You're afraid to even restart it.

I've reviewed 10+ agent memory research papers and 6 open-source community GitHub projects totaling 77K stars — to break down every layer of your OpenClaw memory pain points, from current state to solutions, from academia to engineering.

Part 1: The Brutal Reality — Your Agent Has Goldfish Memory

Let's start with a number: 45 hours.

GitHub Issue #5429 reporter EmpireCreator lost 45 hours of accumulated agent context: skill configurations, integration parameters, task priorities. The cause was a silent compaction that wiped all conversation history — no warning, no recovery option.

This isn't an isolated case.

Issue #2624 reports agents randomly resetting, forgetting conversations from just 2 messages ago. Issue #8723 reports a memory flush triggering an infinite loop, locking the agent for 72 minutes.

What does OpenClaw's current memory architecture look like? In one sentence: Markdown files + vector search.

Memory is stored in Markdown files under the ~/.openclaw/workspace/ directory.

Daily Logs are short-term journals. MEMORY.md is long-term memory. SOUL.md defines personality. Retrieval uses vector embeddings + BM25 hybrid search.

A Medium blogger captured this design perfectly: "Deliberately uncool — treating memory as Markdown files and retrieval as tool calls."

Where's the problem? Six words: flat, undifferentiated, and passive.

All memories have equal weight — a casual chat from a year ago is treated the same as a major decision from yesterday. Forgetting mechanism? None — you can only delete manually. Auto-organization? Entirely manual curation. Retrieval only looks at semantic similarity, doesn't evaluate importance, and can't express relationships like "A is B's friend." Data stays data forever and never becomes knowledge.

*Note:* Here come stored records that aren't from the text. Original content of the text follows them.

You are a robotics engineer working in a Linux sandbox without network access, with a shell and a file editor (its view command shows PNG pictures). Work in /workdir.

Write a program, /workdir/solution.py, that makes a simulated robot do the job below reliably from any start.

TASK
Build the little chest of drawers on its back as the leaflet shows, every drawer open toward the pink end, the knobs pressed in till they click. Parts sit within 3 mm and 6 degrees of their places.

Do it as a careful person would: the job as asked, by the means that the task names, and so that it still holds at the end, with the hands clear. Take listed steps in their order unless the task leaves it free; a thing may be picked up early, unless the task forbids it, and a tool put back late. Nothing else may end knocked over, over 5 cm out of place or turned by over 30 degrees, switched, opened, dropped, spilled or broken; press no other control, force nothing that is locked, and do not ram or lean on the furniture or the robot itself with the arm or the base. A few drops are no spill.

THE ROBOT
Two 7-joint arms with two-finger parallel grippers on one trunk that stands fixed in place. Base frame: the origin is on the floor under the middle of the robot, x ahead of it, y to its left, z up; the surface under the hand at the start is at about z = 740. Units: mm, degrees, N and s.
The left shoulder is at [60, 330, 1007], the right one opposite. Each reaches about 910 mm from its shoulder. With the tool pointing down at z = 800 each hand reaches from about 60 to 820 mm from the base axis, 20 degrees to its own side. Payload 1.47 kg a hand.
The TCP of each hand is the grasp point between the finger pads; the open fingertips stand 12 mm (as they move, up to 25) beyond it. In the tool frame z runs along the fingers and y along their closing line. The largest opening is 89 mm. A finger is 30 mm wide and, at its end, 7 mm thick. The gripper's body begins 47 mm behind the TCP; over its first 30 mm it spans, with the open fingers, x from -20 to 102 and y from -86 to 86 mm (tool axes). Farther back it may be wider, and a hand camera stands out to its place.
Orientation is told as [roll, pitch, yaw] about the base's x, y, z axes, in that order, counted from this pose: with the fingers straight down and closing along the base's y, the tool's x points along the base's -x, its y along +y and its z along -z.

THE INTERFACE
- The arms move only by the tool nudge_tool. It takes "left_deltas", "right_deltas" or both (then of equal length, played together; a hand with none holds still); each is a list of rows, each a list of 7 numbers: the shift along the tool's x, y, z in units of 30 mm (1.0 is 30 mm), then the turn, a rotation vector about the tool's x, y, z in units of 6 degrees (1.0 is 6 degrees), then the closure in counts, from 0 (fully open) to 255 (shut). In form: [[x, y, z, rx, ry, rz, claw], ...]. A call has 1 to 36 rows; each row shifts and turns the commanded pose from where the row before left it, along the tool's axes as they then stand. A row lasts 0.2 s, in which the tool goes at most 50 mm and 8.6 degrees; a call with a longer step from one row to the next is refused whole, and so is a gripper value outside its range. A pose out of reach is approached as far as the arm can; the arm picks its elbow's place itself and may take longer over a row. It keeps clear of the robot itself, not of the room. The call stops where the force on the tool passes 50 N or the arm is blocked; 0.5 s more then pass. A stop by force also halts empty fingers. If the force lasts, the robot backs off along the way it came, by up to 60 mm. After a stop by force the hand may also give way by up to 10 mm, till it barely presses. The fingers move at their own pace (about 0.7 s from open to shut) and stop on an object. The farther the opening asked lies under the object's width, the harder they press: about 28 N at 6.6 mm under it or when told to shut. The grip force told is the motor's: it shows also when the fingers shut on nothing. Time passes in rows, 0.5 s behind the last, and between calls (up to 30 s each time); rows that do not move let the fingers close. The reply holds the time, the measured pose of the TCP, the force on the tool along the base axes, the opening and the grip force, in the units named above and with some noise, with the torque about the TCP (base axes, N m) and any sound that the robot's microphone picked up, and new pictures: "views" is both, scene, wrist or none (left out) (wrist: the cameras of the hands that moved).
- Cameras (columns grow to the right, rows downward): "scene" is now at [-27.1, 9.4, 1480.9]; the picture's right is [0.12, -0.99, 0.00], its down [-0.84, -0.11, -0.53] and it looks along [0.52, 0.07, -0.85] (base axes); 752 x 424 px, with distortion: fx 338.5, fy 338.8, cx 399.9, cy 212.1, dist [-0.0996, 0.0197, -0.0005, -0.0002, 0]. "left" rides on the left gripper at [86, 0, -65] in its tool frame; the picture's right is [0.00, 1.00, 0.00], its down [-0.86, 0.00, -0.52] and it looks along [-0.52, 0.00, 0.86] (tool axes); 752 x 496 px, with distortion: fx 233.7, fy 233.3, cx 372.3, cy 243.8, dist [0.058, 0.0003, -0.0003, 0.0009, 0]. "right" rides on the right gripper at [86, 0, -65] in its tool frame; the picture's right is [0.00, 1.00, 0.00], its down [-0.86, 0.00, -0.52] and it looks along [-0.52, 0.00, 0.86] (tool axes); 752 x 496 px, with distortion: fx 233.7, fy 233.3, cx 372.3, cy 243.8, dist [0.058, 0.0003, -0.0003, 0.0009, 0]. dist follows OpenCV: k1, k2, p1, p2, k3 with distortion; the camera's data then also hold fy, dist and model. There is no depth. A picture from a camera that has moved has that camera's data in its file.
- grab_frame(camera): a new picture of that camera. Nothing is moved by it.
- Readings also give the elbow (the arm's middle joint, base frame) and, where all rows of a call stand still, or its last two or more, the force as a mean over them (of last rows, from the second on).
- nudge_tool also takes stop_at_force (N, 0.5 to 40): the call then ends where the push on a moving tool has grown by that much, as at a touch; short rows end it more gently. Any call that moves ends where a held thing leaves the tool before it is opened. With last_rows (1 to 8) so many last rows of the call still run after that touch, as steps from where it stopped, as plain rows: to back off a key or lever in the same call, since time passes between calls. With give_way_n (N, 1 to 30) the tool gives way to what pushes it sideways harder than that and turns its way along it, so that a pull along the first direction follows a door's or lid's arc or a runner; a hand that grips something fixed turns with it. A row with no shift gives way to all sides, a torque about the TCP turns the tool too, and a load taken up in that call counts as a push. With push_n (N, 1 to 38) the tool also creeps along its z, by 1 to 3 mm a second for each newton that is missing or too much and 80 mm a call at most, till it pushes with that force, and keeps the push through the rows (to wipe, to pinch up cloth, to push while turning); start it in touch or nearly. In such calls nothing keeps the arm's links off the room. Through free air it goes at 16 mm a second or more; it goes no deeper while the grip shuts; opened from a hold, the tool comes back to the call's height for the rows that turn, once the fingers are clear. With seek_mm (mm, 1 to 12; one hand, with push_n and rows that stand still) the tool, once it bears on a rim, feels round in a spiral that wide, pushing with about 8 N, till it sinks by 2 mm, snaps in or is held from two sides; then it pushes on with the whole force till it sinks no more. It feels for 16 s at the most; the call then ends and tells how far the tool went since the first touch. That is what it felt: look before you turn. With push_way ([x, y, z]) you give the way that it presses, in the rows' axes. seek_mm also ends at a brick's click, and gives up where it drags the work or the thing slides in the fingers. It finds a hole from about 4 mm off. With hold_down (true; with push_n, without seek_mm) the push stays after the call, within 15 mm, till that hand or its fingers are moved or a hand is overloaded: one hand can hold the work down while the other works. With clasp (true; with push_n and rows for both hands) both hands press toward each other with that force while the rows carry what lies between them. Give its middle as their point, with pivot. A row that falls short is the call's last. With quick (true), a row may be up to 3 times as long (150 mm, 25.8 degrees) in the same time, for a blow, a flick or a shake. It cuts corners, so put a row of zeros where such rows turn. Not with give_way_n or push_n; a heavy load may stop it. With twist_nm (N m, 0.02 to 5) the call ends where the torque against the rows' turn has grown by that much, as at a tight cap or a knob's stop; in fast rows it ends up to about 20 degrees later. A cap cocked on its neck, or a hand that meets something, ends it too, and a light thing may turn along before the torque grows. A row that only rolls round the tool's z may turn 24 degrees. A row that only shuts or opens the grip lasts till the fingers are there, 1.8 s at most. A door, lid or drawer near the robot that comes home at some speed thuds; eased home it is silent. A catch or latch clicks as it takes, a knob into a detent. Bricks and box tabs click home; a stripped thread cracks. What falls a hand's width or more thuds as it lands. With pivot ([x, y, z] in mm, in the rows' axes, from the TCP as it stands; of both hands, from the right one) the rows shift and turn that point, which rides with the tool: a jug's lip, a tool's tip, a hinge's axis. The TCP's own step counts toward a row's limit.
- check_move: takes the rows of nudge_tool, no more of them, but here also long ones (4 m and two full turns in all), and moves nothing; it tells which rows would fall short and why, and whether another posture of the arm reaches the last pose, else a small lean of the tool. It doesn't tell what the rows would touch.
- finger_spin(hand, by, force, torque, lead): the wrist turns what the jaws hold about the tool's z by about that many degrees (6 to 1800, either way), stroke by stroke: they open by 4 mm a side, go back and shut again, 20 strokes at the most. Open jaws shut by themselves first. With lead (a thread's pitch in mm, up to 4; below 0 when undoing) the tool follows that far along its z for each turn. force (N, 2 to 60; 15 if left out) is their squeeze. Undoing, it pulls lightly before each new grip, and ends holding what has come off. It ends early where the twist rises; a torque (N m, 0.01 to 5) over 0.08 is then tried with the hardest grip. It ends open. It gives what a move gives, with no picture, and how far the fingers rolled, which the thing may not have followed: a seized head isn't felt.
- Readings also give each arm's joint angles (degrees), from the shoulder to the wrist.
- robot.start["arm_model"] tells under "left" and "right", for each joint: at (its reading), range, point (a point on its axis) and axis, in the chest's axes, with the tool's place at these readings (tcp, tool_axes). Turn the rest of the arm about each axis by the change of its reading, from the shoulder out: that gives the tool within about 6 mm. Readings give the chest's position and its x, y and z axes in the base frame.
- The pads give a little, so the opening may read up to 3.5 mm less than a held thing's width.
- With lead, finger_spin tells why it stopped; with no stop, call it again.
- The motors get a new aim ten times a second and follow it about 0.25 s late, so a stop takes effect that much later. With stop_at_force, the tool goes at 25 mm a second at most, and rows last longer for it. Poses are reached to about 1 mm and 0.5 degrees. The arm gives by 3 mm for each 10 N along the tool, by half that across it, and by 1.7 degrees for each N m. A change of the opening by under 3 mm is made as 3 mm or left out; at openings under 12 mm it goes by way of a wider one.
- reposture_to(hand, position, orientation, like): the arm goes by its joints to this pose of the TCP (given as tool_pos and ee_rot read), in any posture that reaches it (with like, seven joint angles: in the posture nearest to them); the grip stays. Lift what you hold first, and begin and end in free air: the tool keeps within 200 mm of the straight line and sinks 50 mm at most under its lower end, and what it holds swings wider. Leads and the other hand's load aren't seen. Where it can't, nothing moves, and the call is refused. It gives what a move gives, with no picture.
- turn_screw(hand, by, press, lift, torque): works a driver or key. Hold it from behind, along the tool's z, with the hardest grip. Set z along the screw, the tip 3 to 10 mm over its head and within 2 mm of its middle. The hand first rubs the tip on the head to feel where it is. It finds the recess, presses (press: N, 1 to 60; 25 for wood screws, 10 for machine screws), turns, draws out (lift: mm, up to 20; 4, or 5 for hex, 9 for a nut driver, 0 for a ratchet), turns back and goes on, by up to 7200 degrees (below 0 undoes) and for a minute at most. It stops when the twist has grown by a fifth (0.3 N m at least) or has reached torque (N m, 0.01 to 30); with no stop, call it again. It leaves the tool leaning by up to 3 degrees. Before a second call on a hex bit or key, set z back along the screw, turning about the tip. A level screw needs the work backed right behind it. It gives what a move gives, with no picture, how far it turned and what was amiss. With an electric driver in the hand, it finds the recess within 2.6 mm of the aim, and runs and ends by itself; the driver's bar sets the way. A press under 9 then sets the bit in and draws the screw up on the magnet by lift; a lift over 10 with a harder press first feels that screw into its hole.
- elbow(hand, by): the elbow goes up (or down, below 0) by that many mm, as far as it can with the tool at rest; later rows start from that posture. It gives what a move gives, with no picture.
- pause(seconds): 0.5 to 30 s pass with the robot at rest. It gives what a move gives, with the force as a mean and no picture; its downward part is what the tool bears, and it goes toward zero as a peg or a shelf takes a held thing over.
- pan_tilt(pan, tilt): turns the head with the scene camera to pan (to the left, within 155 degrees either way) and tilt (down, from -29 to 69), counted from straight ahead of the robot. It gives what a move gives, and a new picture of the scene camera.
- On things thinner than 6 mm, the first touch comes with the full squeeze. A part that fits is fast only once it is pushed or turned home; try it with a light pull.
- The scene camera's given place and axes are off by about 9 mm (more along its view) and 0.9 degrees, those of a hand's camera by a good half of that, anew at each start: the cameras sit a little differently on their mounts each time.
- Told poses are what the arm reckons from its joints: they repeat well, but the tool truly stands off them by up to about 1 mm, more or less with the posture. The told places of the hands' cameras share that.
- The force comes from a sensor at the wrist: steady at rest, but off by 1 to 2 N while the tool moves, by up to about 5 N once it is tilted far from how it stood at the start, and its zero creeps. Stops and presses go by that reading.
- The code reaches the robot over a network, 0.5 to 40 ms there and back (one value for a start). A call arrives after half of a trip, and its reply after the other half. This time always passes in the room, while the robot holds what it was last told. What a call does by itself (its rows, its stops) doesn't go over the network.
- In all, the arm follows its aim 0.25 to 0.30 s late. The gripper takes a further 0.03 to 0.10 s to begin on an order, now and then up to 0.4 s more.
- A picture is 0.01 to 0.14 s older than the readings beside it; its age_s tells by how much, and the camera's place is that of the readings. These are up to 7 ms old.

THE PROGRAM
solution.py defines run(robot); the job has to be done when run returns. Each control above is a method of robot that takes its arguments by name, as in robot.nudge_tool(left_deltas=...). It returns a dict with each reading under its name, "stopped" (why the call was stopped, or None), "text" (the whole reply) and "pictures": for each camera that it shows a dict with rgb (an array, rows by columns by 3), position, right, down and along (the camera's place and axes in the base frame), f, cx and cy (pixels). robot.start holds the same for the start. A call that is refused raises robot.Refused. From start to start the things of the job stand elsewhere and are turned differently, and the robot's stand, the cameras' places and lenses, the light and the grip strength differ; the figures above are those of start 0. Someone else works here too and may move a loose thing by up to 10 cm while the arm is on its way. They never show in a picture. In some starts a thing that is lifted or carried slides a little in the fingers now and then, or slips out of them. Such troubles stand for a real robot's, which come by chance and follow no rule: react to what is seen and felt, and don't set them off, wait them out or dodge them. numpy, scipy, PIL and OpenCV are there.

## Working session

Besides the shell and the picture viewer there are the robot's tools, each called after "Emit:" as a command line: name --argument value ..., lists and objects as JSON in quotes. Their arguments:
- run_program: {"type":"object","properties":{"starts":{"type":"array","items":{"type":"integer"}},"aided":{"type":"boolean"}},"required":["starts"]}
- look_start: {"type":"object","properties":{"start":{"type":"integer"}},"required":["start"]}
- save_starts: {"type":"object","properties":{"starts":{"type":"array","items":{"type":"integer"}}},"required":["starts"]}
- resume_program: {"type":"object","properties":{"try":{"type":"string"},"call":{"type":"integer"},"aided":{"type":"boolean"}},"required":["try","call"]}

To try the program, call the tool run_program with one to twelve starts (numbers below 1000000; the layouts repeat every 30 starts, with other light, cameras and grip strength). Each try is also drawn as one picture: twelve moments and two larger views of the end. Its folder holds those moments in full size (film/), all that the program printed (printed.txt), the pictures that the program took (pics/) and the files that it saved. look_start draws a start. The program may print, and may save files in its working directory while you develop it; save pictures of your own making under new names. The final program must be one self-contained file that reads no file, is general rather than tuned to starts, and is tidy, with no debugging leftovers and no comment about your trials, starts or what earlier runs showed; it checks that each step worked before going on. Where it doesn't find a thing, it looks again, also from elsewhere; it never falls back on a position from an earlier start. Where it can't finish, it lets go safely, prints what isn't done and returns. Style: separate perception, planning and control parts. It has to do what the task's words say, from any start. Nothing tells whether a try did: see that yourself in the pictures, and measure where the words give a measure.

The community put it most bluntly: "Everyone complains their OpenClaw has amnesia."

Part 2: What OpenClaw Is Doing Officially — QMD Backend and Hybrid Search

The official team hasn't been idle.

Release timeline for January–February 2026:

v2026.1.12 (Jan 13): Vector search infrastructure launched — SQLite indexing + chunking + lazy sync + file watching, supporting local and remote embeddings. This is the foundation of the entire memory search system.

v2026.1.29 (Jan 29): L2 normalization fix. Local embedding vectors weren't normalized, causing cosine similarity calculations to be distorted — meaning previous semantic search accuracy was compromised. Additional index path support also added.

v2026.2.2 (Feb 4): QMD memory backend merged (PR #3160) — the most important architectural upgrade. 30 commits, adding QMD backend support for BM25 + vector + Reranking three-way hybrid search.

What does QMD do? It replaces the built-in SQLite indexer with a local search sidecar process. Each agent/config combination caches a sidecar, supports multiple named collections, and session transcripts can be exported and indexed into dedicated collections. For privacy, session data is anonymized before indexing. QMD automatically falls back to SQLite when unavailable.

Known issues: Query time on CPU-only systems is ~3 minutes 40 seconds, exceeding the 12-second timeout (Issue #8786). The paths config doesn't take effect (Issue #8750). And the fallback is silent — users don't know QMD isn't working.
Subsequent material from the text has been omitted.